Housing Barometer: Improvement on All Fronts in 2014

By | Jan 15, 2015 12:01AM

How We Track This Uneven Recovery

Since February 2012, Trulia’s Housing Barometer has charted how quickly the housing market is returning to “normal” based on several indicators. The recovery is uneven and some housing activities are improving faster than others. Our Barometer highlights five measures:

  1. Existing home sales, excluding distressed sales (National Association of Realtors, NAR).
  2. Home-price levels relative to fundamentals (Trulia Bubble Watch).
  3. Delinquency plus foreclosure rate (Black Knight, formerly LPS).
  4. New construction starts (Census).
  5. The employment rate for 25-34 year-olds, a key age group for household formation and first-time homeownership (Bureau of Labor Statistics, BLS).

Home prices from our Bubble Watch are reported quarterly. The other four measures come out monthly. To reduce the volatility of these measures, we use three-month moving averages, that is, the average over the past three months recalculated each month. For each indicator, we compare the latest data with its worst reading during the housing bust and its pre-bubble normal level.

Most Barometer Measures are Three-Quarters Back to Normal

All five Housing Barometer indicators made good progress over the past year and also improved from the previous quarter. Employment among young adults—which had been the laggard indicator—posted the largest gain. Prices and the delinquency plus foreclosure rate also took big steps toward normal.

Housing Indicators: How Far Back to Normal?
Now One quarter ago One year ago
Existing home sales, excl. distressed 82% 80% 73%
Home price level 82% 73% 66%
Delinquency + foreclosure rate 76% 74% 59%
New construction starts 53% 49% 46%
Employment rate, 25-34 year-olds 46% 39% 26%
Note: For each indicator, we compare the latest available data to its worst reading during the housing bust and its pre-bubble normal level.
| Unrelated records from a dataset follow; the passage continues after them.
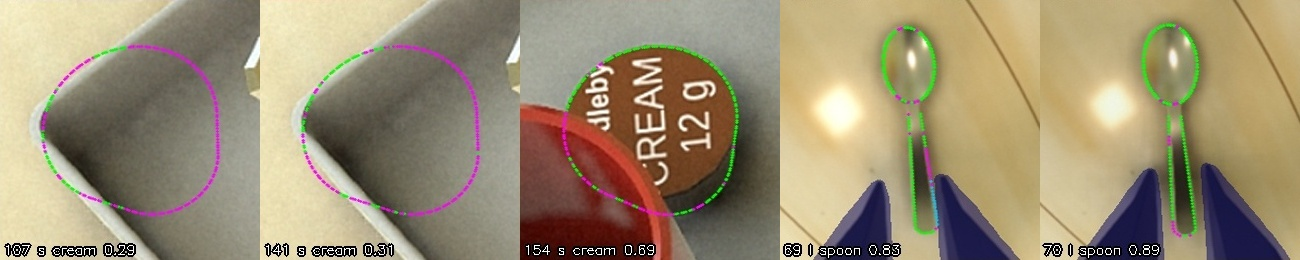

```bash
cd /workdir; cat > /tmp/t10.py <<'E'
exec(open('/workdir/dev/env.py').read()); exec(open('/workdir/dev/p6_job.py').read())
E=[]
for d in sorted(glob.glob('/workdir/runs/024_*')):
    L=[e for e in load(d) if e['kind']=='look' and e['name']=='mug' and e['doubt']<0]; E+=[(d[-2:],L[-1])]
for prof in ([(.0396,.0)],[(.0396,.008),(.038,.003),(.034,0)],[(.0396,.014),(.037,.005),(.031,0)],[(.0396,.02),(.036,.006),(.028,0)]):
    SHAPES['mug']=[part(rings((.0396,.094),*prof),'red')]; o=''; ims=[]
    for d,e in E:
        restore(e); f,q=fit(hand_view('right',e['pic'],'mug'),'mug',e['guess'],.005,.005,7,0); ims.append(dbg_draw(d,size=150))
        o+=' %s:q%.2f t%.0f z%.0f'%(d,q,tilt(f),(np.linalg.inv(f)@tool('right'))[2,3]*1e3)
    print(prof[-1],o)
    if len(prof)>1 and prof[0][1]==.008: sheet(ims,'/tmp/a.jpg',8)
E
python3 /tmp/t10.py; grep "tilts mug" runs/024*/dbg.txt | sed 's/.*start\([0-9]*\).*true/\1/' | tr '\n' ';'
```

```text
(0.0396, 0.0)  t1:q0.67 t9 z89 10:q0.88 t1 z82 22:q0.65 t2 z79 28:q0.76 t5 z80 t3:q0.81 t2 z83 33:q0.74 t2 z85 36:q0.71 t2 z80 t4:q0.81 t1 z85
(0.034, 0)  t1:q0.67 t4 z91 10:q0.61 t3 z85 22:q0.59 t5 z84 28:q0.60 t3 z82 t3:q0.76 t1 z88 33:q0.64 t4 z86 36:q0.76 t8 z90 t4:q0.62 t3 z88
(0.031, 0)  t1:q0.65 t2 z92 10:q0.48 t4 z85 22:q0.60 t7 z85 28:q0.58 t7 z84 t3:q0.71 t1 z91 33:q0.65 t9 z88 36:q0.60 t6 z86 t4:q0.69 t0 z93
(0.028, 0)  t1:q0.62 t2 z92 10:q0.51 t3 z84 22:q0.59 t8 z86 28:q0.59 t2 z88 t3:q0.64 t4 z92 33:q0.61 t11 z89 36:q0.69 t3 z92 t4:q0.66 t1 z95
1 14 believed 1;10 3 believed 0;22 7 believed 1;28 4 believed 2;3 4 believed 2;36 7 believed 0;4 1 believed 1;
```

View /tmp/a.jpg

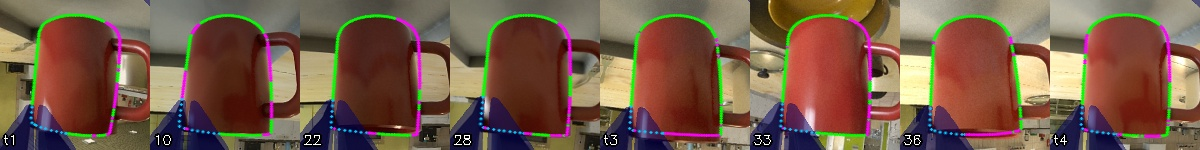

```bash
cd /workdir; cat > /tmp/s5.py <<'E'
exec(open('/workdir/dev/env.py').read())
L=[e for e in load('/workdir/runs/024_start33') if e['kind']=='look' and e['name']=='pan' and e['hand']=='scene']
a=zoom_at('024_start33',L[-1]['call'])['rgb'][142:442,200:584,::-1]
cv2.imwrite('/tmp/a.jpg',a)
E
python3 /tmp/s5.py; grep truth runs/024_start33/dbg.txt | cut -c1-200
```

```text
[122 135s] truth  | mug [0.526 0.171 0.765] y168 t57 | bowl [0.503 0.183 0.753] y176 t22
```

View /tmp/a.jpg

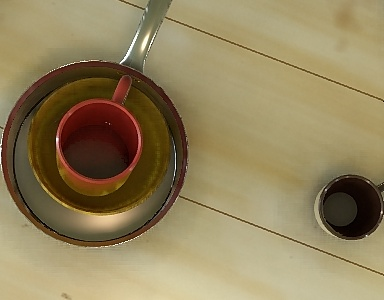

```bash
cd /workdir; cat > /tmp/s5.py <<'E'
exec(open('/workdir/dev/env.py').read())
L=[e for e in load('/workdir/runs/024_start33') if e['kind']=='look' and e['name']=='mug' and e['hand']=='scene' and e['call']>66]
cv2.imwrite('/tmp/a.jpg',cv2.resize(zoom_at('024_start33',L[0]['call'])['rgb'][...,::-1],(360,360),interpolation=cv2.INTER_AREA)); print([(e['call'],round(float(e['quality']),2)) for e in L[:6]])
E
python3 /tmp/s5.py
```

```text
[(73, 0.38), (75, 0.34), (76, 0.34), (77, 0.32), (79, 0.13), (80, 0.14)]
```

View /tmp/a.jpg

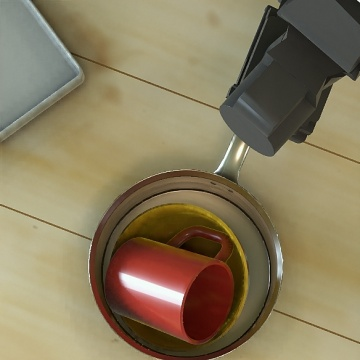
How much longer will the recovery take? It will depend on the two lagging measures—construction starts and young-adult jobs. While multiunit starts have roared back, single-family construction is being restrained by low household formation and a still-elevated vacancy rate. Those young adults who took jobs in the past year aren’t yet buying single-family homes. It typically takes years to save for a down payment and build up an income history. So those who got hired last year—or who will find work this year—won’t be buying homes for several years to come. Affordability is an especially big challenge for young adults. Prices are rising faster than incomes and millennials are clustering in less-affordable markets where buying is further out of their reach. Despite progress, the recovery lurches ahead unevenly and still has a way to go.

NOTE: Trulia’s Housing Barometer tracks five measures: existing home sales excluding distressed (NAR), home prices (Trulia Bubble Watch), delinquency + foreclosure rate (Black Knight), new home starts (Census), and the employment rate for 25-34 year-olds (BLS). Also, our estimate of the normal share of sales that are distressed is 5%; Black Knight reports that the share was in the 3-5% range during the bubble. For each measure, we compare the latest available data to (1) the worst reading for that indicator during the housing bust and (2) its pre-bubble normal level. We use a three-month average to smooth volatility for the four indicators that are reported monthly (all but home prices). The latest data are from December for the employment rate; November for existing home sales, new construction starts, and the delinquency + foreclosure rate; and the fourth quarter for home prices.